What materials come to mind when thinking of orthopaedic implants: stainless steel, polyethylene, cobalt chrome, titanium, or maybe ceramic and polyetheretherketone (PEEK)? It has been 55 years since the orthopaedic surgeon Sir John Charnley performed the first total hip implant, giving a patient a hip constructed of stainless steel and high molecular weight polyethylene (HMWPE). These materials have seen innovative changes over the years, such as 316L stainless steel, ultra-HMWPE and vitamin E-stabilised polyethylene. However, 55 years seems like a long time for these innovative materials to continue to be used unabated.
When looking for ways to improve the structural characteristics of orthopaedic materials, engineers always had to first consider biocompatibility, corrosion resistance and imaging. As a result, this led implant developers to incremental improvements, using cobalt chrome, titanium, ceramics and PEEK as materials for orthopaedic implants. While all of these materials have seen their own evolution as orthopaedic implant materials, the most recently introduced, PEEK, was first offered as a commercially available biomaterial nearly 20 years ago, in April 1998.

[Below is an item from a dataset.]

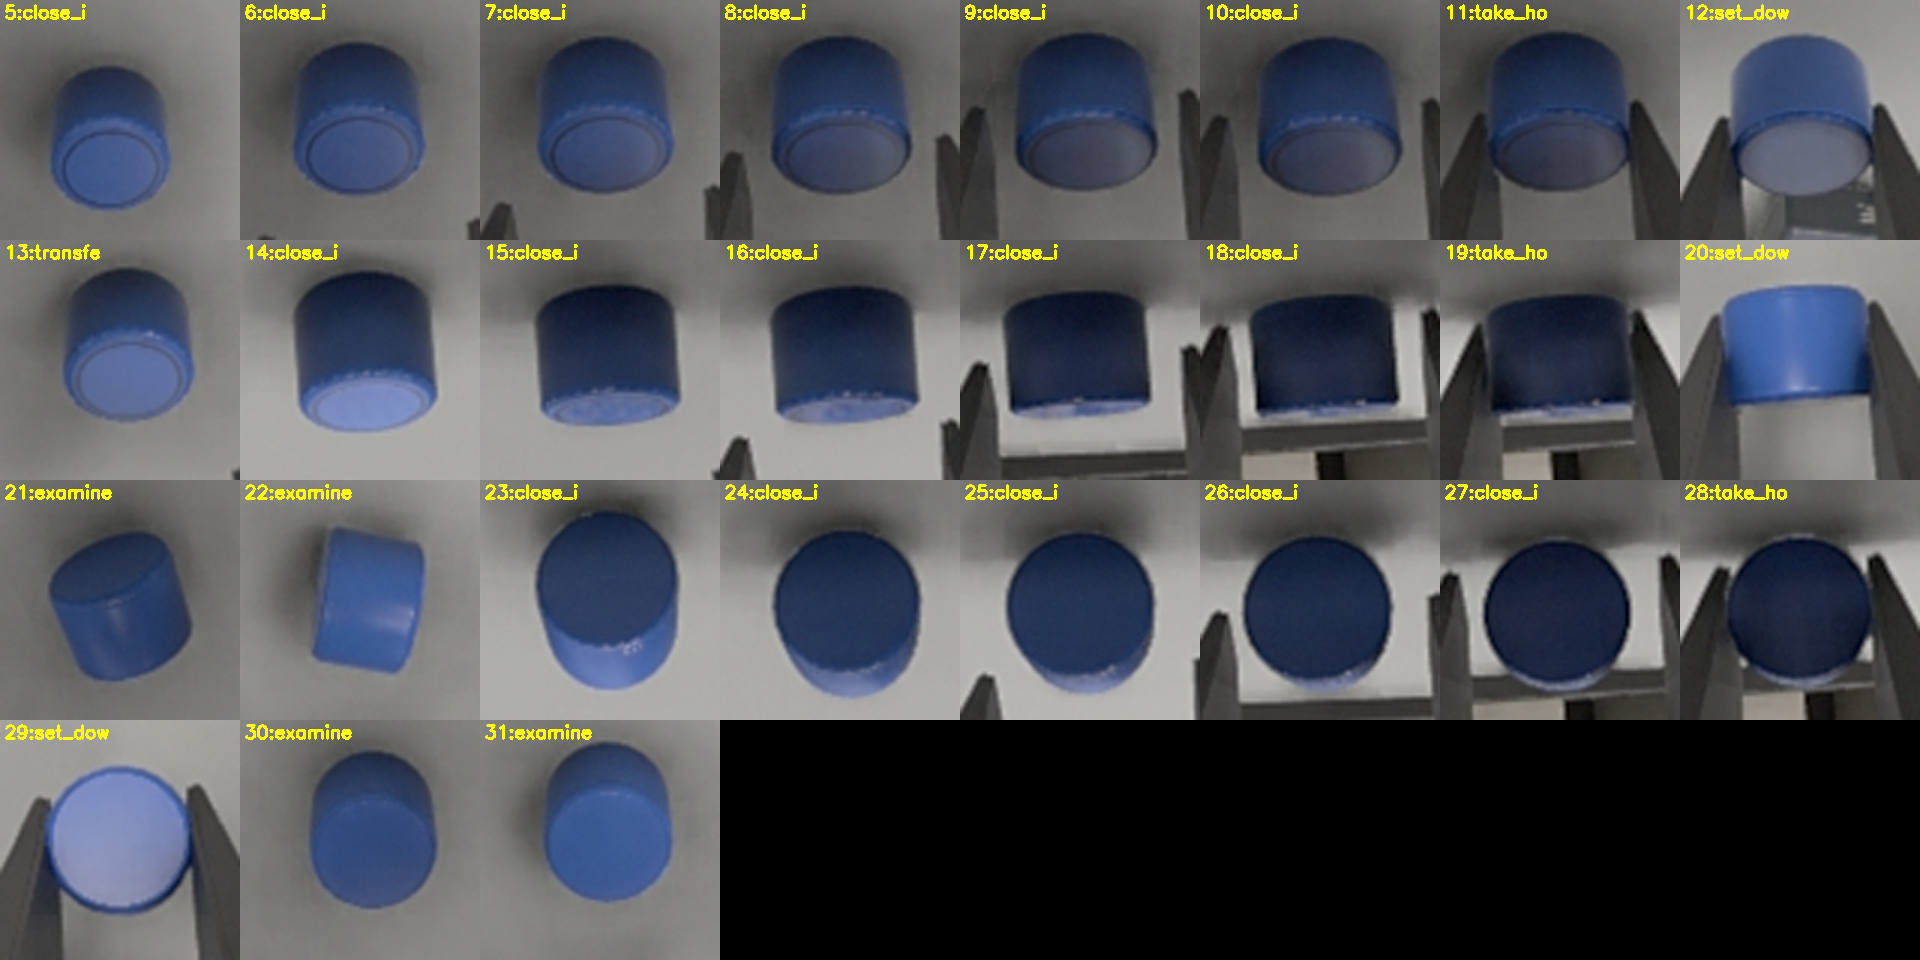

A glance at a number of other industries shows how a disruptive technology can arise seemingly from nowhere and start to displace the incumbents. Uber and Lyft are changing the way individuals get around in cities and changing whether they consider owning a vehicle at all. Is it likely that the hotel industry foresaw an online platform such as Airbnb coming along that allowed home and apartment owners to rent out their properties for short stays? The list of disrupters in stale industries has, and will, continue to arise with the likes of Amazon, Netflix, Bitcoin and Purple.
This leads to the question, 'How do orthopaedic materials move from innovation to disruption?' A Harvard Business School professor, Clayton M Christensen, coined the term 'disruptive technology' in his bestselling book, The Innovator's Dilemma. Christensen would say that the orthopaedic industry is making incremental improvements or 'sustaining' the current list of orthopaedic materials, because it has the mechanisms in place to focus on these existing materials. When a disruptive orthopaedic material is introduced to the orthopaedic industry, it will seemingly appeal to a limited audience and/or may not seem to have any practical application.
There is a potential answer to the above question. FiberLive is a high-strength, fully absorbable composite biomaterial. FiberLive disrupts a number of shortcomings of current orthopaedic materials. Firstly, it can approach strengths similar to incumbent metals, such as titanium, while possessing an elastic modulus much closer to bone. Secondly, this composite biomaterial introduces fully absorbable bioglass fibres into existing bioabsorbable materials to provide a high initial strength, followed by a slow loss of mass and strength to prevent stress-shielding of the underlying healing bone. Lastly, these bioglass fibres have been shown to stimulate bone regeneration more than any existing orthopaedic material.
Within the orthopaedic industry, a disruptive implant material will initially appeal to a limited audience, because the industry knows its customers and knows how to continually improve existing orthopaedic implant materials. Likewise, the orthopaedic industry will most probably have difficulty working out how a disruptive biomaterial has any practical application as an orthopaedic material. However, FiberLive, with its unique properties, has the potential to disrupt and will have application in segments of the orthopaedic industry, such as sports medicine, craniomaxillofacial, trauma and spine.